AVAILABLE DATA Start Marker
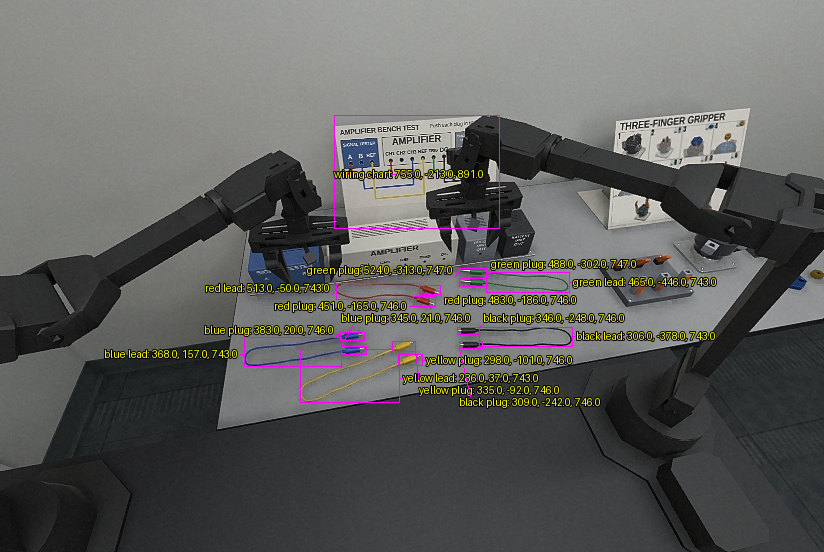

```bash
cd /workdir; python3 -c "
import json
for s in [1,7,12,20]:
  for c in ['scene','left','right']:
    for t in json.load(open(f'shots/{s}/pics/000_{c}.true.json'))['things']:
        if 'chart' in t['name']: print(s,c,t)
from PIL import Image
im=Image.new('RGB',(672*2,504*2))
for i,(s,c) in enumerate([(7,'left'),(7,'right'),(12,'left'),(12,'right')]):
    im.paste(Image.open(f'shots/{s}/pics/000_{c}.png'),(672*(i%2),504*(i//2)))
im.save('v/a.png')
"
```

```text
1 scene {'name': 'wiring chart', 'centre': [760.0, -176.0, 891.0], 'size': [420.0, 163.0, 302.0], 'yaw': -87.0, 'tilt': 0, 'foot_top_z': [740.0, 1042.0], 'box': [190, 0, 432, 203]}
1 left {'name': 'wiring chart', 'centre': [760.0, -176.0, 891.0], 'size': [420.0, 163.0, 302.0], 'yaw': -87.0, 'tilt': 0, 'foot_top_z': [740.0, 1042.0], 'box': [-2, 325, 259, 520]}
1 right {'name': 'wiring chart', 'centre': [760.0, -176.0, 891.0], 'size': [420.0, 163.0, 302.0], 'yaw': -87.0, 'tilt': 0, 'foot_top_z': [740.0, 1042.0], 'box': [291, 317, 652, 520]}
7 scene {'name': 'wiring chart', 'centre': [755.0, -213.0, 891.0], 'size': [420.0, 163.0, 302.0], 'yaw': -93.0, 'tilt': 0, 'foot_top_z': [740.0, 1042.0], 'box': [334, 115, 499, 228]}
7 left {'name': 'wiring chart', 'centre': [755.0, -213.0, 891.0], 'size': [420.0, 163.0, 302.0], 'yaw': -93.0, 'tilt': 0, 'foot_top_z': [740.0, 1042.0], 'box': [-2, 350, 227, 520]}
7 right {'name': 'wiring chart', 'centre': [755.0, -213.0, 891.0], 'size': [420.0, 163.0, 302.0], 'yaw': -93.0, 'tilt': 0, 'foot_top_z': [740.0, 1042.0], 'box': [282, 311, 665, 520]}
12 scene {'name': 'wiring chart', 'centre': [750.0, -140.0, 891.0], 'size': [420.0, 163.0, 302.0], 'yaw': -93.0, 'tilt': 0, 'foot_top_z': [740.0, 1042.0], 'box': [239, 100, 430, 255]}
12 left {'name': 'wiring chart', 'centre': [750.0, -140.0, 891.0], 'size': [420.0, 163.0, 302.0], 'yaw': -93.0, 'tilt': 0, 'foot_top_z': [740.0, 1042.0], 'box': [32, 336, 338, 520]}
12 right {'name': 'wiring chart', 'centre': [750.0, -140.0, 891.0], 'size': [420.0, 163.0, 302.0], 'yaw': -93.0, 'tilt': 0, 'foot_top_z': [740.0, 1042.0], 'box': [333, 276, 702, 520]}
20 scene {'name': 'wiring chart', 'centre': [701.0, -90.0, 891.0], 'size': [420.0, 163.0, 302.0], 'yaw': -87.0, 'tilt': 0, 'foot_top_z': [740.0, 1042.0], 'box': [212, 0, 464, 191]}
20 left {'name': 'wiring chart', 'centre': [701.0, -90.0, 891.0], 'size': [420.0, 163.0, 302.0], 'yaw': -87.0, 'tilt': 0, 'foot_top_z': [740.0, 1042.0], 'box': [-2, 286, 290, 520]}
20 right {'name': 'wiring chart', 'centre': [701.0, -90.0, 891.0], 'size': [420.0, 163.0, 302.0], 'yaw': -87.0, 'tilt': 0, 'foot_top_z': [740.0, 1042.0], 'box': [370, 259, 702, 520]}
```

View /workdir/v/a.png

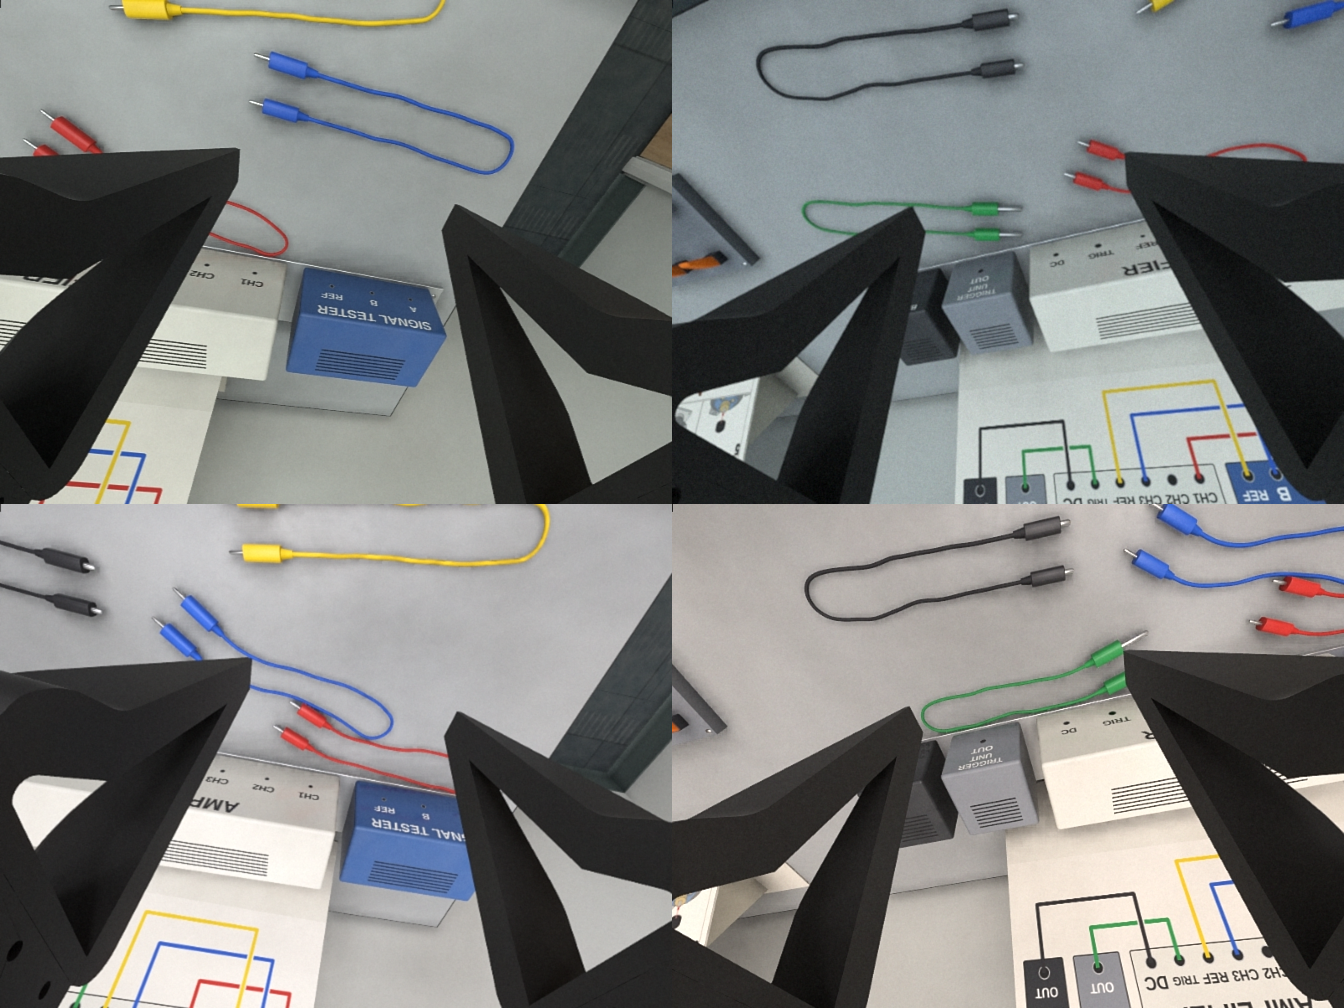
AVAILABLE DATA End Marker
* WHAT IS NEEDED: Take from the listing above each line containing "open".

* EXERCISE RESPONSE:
    for t in json.load(open(f'shots/{s}/pics/000_{c}.true.json'))['things']:
    im.paste(Image.open(f'shots/{s}/pics/000_{c}.png'),(672*(i%2),504*(i//2)))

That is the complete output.